The global products and services of Global One are produced and rendered through a set of entities: mainly FTLD, the long distance division of France Telecom; GPS; and Global One’s local sales and services units (LSSU’s). All these entities provide services to the others based on a series of agreements implemented in the second half of 2000.

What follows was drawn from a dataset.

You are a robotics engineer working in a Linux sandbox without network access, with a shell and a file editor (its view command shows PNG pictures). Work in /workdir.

These agreements require FTLD to sell switched voice minutes, bandwidth and IP connectivity to GPS, combining FTLD’s resources with the resources owned by the LSSUs for which FTLD is invoiced by the LSSUs. Under these agreements, all costs invoiced by FTLD, as well as the central function costs, including global products, global sales, finance and corporate services, are accounted for within GPS. The LSSUs then purchase their manufactured global products and services from GPS. The net effect of these agreements totaled $98.0 million for the year ended December 31, 2000, which is recorded as an offset to cost of revenues in the combined statement of operations.
For the year ended December 31, 2000, Global One recorded $59.3 million in telecommunications services revenue from FT. Global One recorded $15.5 million and $33.4 million in telecommunications service revenue from DT and Sprint, respectively, for the three months ended March 31, 2000, the period those entities were considered related parties. For the year ended December 31, 1999, Global One recorded $56.9 million, $43.9 million, and $152.1 million in telecommunications services revenue from FT, DT and Sprint, respectively. The services provided to FT, DT, and Sprint primarily represent the use of Global One’s network by those parties.
In addition, Global One has arrangements in place such that if Global One sells FT, DT, or Sprint telecommunication services to an external customer, Global One earns commission on such sales. In the aggregate, Global One recorded $1.4 million and $17.5 million in revenues for the years ended December 31, 2000 and 1999, respectively, related to these commissions. Such commissions are recorded on a net basis as Global One is acting as an agent for those parties.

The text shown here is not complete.